One smart idea: Get the federal government better aligned with states and even schools to prepare the country and workforce in advance. Some states — including Texas — are eagerly working with AI companies to meet rising demand in these new areas. Yet many others are sitting it out.
Imagine all states exploiting this moment and refashioning post-high-school education and job training programs. In Pennsylvania, Gov. Josh Shapiro — a possible Democratic presidential candidate in '28 — sees the opening. He hailed "the largest private sector investment in Pennsylvania history" earlier this month when he personally announced that Amazon Web Services plans to spend $20 billion on data center complexes in his state.
3. A congressional kill switch: There's no appetite in Washington to regulate artificial intelligence, mainly out of fear China would then beat the U.S. to the most important technological advance in history.
But that doesn't mean Congress needs to ignore or downplay AI's potential and risks.
Sen. Mark Warner (D-Va.), vice chairman of the Senate Intelligence Committee, got rich as an early investor in an earlier tech boom — cell phones — and has been one of Capitol Hill's few urgent voices on AI. "If we're serious about outcompeting China," Warner told us, "we need clear controls on advanced AI chips and strong investments in workforce training, research and development."
Several lawmakers and AI experts envision a preemptive move: Create a bipartisan, bicameral special committee, much like one stood up from the 1940s through the 1970s to monitor nuclear weapons. This committee, in theory, could do four things, all vital to advancing public (and congressional) awareness:
Monitor, under top-secret clearance, the various large language models (LLMs) before they're released to fully understand their capabilities.

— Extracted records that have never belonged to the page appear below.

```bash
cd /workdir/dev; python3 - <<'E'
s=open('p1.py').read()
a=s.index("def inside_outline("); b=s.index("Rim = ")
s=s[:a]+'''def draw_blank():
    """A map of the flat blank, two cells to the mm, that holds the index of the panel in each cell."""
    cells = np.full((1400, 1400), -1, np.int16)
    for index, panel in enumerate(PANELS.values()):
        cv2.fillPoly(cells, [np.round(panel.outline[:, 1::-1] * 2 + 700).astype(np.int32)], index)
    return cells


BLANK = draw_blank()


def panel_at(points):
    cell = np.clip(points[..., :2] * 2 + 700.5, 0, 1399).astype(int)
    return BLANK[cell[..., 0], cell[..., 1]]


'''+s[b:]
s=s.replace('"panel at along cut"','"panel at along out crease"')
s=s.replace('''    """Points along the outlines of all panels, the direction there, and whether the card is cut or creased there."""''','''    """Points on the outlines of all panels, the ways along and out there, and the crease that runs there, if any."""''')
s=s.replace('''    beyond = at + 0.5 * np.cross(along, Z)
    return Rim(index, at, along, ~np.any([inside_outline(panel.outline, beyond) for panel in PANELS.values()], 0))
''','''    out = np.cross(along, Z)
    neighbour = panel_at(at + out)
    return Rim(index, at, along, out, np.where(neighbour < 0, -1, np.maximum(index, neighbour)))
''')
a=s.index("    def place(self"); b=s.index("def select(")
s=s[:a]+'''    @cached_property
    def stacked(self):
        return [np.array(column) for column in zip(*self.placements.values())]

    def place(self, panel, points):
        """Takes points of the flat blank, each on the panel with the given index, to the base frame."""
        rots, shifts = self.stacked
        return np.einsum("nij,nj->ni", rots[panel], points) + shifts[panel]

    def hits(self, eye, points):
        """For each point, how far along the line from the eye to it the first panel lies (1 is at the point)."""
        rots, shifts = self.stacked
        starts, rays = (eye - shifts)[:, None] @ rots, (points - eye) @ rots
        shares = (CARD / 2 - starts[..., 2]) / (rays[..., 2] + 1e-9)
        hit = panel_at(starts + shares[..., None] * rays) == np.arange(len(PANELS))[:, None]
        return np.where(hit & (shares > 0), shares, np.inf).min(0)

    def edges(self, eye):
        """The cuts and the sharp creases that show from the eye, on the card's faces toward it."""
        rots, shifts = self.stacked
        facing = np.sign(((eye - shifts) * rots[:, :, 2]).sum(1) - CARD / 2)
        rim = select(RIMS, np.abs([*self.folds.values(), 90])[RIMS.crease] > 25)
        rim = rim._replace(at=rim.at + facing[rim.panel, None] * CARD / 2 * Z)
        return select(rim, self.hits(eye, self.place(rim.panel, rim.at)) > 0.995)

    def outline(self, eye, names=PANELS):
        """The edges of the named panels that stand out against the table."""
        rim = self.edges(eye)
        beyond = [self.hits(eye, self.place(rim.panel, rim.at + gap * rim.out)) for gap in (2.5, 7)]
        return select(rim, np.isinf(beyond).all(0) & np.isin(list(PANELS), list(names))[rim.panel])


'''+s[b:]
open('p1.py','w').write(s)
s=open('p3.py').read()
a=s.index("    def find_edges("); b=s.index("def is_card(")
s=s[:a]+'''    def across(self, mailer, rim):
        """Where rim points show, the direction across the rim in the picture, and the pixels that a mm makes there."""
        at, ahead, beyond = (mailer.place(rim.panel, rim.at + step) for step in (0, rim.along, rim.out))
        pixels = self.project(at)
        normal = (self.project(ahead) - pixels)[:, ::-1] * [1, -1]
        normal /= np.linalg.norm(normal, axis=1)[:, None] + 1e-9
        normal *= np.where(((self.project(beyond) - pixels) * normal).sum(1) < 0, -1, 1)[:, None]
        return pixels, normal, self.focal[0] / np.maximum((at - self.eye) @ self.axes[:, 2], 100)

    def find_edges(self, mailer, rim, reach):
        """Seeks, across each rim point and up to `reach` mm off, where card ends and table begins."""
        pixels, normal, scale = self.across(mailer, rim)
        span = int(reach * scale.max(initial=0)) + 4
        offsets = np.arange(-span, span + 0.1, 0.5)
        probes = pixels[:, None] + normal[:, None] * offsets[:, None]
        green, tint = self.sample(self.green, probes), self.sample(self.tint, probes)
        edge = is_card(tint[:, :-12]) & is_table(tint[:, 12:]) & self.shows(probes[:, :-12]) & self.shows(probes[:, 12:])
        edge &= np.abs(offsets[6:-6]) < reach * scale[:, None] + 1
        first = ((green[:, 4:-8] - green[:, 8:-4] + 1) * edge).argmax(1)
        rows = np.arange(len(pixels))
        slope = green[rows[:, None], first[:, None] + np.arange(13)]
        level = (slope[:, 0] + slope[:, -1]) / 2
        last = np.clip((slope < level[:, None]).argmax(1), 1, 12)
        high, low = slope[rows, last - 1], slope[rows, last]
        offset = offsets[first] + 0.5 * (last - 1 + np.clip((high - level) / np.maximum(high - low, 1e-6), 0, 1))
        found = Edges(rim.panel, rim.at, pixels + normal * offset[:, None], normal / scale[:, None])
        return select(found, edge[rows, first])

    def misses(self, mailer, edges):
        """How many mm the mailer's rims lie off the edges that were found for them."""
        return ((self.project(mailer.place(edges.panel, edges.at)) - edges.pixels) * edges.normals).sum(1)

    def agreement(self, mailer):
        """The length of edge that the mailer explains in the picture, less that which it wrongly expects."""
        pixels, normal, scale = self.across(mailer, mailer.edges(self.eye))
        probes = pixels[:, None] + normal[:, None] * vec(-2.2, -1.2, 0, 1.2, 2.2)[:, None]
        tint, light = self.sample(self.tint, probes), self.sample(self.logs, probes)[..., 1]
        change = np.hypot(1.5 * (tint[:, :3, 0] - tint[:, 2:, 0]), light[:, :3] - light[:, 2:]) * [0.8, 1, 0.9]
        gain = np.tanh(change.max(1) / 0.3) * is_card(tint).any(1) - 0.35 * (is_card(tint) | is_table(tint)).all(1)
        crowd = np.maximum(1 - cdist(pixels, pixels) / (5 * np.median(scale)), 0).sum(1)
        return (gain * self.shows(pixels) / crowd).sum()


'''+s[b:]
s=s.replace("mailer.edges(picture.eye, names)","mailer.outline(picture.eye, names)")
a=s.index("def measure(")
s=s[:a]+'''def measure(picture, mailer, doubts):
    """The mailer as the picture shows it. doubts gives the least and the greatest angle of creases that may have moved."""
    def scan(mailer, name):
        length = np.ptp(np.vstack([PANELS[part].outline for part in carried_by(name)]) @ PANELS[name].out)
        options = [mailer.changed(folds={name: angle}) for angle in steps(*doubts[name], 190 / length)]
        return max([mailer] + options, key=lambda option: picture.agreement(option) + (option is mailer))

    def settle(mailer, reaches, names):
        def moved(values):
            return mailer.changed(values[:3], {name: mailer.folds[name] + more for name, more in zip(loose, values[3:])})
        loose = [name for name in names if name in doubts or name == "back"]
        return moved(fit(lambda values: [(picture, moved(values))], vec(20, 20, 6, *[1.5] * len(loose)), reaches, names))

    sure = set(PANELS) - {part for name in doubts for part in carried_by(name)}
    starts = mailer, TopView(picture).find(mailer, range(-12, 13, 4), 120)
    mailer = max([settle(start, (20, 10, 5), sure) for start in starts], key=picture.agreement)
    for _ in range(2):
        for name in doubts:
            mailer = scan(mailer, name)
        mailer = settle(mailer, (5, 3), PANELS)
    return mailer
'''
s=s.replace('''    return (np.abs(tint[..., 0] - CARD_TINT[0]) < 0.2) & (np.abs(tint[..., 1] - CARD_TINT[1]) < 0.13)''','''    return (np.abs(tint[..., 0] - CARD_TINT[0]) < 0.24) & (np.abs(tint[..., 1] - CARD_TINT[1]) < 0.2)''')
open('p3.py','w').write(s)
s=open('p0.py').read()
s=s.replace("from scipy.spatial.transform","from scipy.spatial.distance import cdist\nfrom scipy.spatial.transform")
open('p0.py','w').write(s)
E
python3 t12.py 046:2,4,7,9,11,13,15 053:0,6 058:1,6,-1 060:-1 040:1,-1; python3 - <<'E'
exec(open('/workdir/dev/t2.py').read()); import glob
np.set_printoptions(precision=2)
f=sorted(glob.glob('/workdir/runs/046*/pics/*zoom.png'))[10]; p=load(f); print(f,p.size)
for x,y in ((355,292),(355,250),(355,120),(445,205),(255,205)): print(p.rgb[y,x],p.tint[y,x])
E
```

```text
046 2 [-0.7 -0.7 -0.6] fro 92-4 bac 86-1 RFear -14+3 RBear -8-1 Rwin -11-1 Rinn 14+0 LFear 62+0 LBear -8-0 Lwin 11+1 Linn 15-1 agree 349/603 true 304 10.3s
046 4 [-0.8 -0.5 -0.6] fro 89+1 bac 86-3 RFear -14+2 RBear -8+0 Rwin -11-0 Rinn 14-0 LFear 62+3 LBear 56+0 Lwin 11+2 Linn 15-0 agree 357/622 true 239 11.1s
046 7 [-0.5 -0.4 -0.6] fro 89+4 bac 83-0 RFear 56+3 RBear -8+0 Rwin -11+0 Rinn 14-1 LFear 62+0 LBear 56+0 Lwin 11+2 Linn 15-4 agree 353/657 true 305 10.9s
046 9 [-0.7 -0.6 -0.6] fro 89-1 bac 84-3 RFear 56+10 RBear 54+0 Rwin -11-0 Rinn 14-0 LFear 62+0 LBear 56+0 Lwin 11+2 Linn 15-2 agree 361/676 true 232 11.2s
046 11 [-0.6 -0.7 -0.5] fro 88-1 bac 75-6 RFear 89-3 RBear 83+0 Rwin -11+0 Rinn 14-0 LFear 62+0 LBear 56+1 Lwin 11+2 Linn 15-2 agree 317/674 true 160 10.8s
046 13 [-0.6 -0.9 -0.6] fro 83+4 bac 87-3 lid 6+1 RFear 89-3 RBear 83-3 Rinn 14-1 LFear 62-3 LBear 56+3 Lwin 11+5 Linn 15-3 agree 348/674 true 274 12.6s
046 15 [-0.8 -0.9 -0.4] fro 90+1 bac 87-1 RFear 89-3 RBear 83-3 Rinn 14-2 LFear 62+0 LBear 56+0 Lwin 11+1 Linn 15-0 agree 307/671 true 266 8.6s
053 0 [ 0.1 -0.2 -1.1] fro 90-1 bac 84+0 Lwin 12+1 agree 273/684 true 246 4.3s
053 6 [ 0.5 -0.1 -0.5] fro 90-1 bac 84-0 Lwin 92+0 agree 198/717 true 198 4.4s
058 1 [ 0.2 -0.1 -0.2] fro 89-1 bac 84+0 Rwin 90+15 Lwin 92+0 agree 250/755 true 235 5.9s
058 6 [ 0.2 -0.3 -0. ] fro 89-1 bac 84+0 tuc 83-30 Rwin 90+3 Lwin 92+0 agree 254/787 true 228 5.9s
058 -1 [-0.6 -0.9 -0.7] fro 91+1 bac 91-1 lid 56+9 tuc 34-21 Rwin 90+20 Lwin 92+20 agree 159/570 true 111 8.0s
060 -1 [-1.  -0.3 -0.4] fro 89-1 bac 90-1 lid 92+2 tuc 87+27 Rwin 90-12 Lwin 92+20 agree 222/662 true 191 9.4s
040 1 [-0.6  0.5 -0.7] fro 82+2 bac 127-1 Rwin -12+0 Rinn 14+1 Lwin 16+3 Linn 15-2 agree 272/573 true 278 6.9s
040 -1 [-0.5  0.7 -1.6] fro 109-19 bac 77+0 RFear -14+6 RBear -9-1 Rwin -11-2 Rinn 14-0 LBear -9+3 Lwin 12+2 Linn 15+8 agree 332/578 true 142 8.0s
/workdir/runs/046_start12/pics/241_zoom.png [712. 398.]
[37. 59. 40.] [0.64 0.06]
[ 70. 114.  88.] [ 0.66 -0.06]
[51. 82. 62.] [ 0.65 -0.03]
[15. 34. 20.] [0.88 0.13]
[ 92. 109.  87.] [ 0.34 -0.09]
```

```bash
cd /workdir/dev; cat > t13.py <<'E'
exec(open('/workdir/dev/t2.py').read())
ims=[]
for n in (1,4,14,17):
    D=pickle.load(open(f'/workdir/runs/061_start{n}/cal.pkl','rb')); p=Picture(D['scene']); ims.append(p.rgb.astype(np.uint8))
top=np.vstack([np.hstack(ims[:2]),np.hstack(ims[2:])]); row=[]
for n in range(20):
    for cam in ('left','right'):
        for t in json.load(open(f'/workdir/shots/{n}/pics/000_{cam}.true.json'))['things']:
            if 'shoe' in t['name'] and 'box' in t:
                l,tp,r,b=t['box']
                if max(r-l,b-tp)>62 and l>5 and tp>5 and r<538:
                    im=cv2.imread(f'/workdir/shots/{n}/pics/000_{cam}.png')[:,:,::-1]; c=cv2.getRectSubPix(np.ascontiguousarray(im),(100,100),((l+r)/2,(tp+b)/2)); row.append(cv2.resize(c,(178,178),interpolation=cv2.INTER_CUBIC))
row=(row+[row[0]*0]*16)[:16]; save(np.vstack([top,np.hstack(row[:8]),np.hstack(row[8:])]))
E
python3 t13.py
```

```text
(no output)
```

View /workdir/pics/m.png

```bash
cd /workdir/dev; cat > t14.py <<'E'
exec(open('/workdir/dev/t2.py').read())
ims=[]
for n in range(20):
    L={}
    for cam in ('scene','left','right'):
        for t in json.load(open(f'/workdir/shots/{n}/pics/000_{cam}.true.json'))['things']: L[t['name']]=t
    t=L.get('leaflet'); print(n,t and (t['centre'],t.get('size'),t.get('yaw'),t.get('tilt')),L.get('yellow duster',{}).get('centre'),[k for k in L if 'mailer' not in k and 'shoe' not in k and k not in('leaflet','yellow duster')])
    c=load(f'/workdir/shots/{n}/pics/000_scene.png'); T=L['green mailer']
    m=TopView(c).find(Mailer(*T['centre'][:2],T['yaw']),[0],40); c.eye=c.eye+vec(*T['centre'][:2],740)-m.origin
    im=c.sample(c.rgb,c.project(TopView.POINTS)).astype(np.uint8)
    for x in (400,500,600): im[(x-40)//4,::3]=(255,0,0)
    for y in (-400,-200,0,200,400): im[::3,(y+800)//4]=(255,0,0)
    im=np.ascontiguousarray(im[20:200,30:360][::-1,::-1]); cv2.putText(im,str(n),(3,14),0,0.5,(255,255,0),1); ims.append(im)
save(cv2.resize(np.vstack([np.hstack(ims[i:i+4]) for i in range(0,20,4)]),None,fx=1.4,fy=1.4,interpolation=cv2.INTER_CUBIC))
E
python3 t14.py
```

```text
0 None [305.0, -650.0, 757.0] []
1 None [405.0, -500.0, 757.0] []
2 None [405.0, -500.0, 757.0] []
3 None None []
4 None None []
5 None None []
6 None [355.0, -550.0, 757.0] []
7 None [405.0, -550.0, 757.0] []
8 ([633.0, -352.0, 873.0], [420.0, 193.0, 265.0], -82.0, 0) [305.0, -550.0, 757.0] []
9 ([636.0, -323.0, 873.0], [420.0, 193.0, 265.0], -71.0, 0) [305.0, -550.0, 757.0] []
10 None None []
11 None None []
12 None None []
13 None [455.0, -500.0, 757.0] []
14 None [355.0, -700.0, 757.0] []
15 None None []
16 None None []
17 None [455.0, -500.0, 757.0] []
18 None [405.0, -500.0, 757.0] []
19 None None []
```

Prepare Congress and the public, ahead of time, for looming effects on specific jobs or industries.
Gain absolute expertise and fluency in the latest LLMs and AI technologies, and educate other members of Congress on a regular basis.
Provide extra sets of eyes and scrutiny on models that pose risks of operating outside of human control in coming years. This basically creates another break-in-case-of-emergency lever beyond the companies themselves, and White House and defense officials with special top-secret clearance.
4. A CEO AI surge: Anthropic's Dario Amodei told Axios that half of entry-level, white-collar jobs could be gone in a few years because of AI. Almost every CEO tells us they're slowing or freezing hiring across many departments, where AI is expected to displace humans. CEOs, better educated on AI, could help workers in two big ways:
Provide deep instruction, free access and additional training to help each person use AI to vastly increase proficiency and productivity. This retraining/upskilling effort would be expensive, but a meaningful way for well-off people and organizations to show leadership.
Get more clever leaders thinking now about new business lines AI might open up, creating jobs in new areas to make up for losses elsewhere. A few CEOs suggested they see a social obligation to ease the transition, especially if government fails to act.